Comment l’obtenir? Par l’unité.

– Or, vouloir, avec Condorcet, que le Peuple nomme directement ses ministres, c’est la confusion, car le Peuple ne choisira pas ceux qui ont le même plan, les mêmes idées, le même système, mais ceux-là, au contraire, qui justement à cause de leurs systèmes différents, auront acquis le plus de renommée.

Vouloir, avec la Constitution de 95, que chacun des 86 départements élise un candidat, et que, parmi les 86 élus, 24 membres du pouvoir exécutif soient choisis par l’Assemblée, c’est trop éparpiller le pouvoir, pour qu’il agisse efficacement.

Demander, enfin, comme on l’a fait récemment, qu’un ministre du Peuple soit élu par la nation entière, c’est donner trop d’importance à un homme, c’est rappeler la présidence, et préparer de nouveaux éléments de lutte et d’antagonisme. Soumettre ce ministre du Peuple au contrôle permanent d’un conseil composé de toutes les minorités rivales, c’est tuer, à l’avance, son action, car, ces différente minorités réunies contre lui représenteront la majorité du pays. Ne sera-ce pas ce dictateur à qui l’on proposait de mettre un boulet au pied ?

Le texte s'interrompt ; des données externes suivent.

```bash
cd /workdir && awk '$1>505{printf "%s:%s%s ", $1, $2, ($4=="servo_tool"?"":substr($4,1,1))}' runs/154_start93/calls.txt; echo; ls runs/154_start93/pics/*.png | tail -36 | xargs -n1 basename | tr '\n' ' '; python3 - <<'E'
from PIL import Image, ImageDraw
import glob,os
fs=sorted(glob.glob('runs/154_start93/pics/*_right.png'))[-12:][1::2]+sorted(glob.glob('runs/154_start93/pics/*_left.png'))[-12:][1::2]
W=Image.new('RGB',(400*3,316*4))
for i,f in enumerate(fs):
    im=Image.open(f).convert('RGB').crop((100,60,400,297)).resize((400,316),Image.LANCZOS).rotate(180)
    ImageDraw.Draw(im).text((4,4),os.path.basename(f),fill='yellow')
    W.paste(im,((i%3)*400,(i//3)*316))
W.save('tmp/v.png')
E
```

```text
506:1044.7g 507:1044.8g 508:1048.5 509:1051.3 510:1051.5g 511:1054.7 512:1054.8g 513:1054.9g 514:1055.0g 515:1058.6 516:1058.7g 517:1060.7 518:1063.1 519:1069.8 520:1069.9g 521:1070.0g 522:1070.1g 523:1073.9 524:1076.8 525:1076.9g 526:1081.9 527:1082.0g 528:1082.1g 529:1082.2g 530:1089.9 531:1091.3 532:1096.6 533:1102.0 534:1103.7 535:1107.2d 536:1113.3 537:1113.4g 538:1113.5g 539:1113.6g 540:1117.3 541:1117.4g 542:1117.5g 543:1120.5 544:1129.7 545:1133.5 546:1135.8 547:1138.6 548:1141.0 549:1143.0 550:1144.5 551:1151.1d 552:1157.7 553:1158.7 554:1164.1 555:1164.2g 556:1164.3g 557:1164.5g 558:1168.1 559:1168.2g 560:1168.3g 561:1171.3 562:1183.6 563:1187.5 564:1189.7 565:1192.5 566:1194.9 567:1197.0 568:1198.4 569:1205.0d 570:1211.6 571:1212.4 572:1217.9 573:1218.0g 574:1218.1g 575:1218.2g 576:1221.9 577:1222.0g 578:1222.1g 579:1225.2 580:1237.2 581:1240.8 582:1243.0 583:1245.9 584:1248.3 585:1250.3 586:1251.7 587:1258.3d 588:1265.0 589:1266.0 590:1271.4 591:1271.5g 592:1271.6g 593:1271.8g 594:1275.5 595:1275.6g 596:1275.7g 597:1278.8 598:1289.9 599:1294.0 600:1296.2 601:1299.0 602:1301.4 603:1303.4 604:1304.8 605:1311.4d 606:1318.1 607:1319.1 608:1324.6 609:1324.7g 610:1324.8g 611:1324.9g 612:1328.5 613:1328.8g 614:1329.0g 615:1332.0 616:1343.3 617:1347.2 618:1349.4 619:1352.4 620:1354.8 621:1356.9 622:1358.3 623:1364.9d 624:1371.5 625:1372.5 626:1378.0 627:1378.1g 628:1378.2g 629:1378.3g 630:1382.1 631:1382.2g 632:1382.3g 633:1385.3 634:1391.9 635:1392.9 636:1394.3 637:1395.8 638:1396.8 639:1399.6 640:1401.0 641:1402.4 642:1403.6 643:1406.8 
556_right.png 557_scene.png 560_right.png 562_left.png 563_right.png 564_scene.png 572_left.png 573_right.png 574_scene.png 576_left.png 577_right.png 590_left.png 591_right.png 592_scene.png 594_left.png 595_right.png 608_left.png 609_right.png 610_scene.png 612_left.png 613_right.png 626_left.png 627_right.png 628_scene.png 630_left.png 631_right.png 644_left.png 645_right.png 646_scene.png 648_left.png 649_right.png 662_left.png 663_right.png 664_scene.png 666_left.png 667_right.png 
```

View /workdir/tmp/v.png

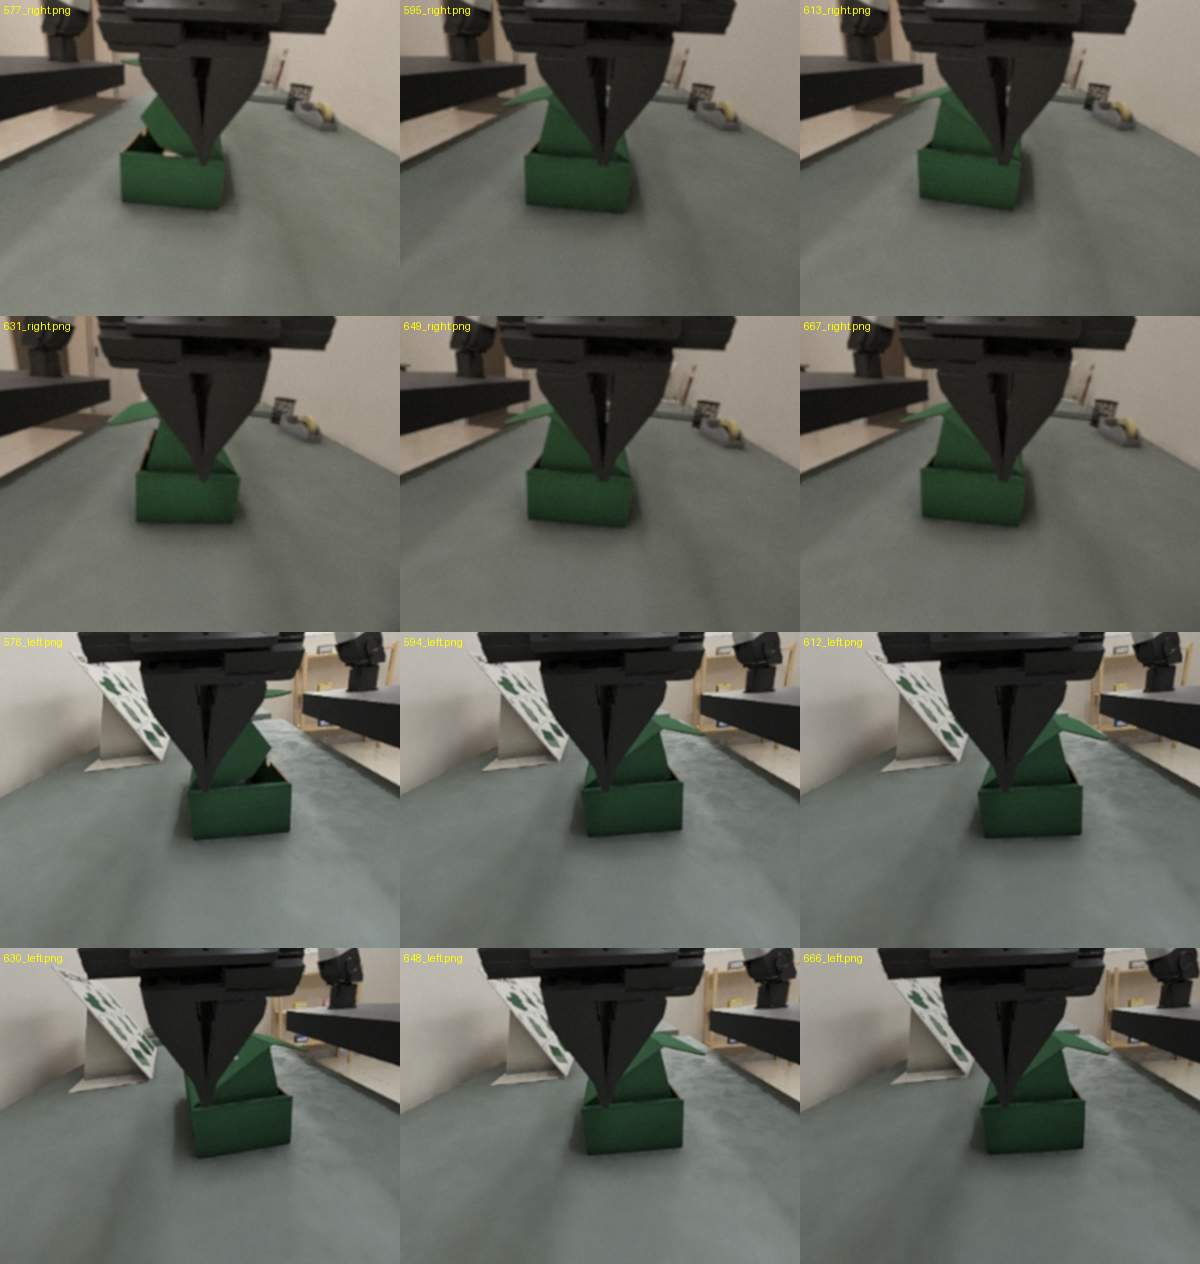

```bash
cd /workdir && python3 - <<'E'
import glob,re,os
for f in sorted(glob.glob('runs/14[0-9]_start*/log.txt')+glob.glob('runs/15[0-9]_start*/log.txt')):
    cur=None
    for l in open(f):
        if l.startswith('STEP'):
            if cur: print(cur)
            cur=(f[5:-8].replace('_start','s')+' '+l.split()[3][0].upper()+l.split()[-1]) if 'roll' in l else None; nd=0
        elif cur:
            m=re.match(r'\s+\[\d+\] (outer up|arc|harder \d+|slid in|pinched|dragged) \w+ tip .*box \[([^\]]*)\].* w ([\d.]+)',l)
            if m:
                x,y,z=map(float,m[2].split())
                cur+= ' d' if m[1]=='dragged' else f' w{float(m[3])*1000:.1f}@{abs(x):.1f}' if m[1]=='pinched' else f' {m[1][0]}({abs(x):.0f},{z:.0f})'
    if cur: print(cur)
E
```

Peu importe, d’ailleurs, l’organisation de détails? La Constitution de 95 l’avait réglée en 87 articles. On peut les réduire encore. On sera bientôt d’accord à cet égard, du moment qu’on le sera sur ce peu de principes, qui contiennent, selon nous, le salut de la République, et que nous prenons la liberté de recommander à toute la sollicitude, aux plus incessantes méditations de tous les patriotes et de la presse des départements en particulier :

Permanence de la souveraineté du Peuple dans ses assemblées électorales.

Droit d’initiative.

Droit exclusif de voter les lois.

Election annuelle des assemblées des délégués et de tous les mandataires du Peuple.

Révocabilité constante du pouvoir exécutif par l’assemblée des délégués.

Que ces principes volent de bouche en bouche, qu’ils se répètent à l’oreille, qu’ils pénètrent dans l’atelier, dans la mansarde, dans la chaumière. Si les royalistes, par leurs violences, paraissent suffire à l’œuvre de la Révolution, c’est au Peuple lui-même de consolider l’avenir, en le préparant.

Cet avenir peut être demain, car le pouvoir aux prises avec l’idée, vivant, comme tous les vieux pouvoirs, non de la vie du Peuple, mais de résistance, d’expédients, de subterfuges, nous rappelle ce tableau d’un de nos maîtres, où l’on voit la dernière famille humaine luttant contre l’envahissement du déluge ; elle a gravi de rocher en rocher, de cime en cime.

Efforts superflus ! L’eau monte toujours, et si les malheureux n’ont pas encore disparu dans l’abîme qui les environne de toutes parts, le spectateur sent qu’il y seront bientôt engloutis.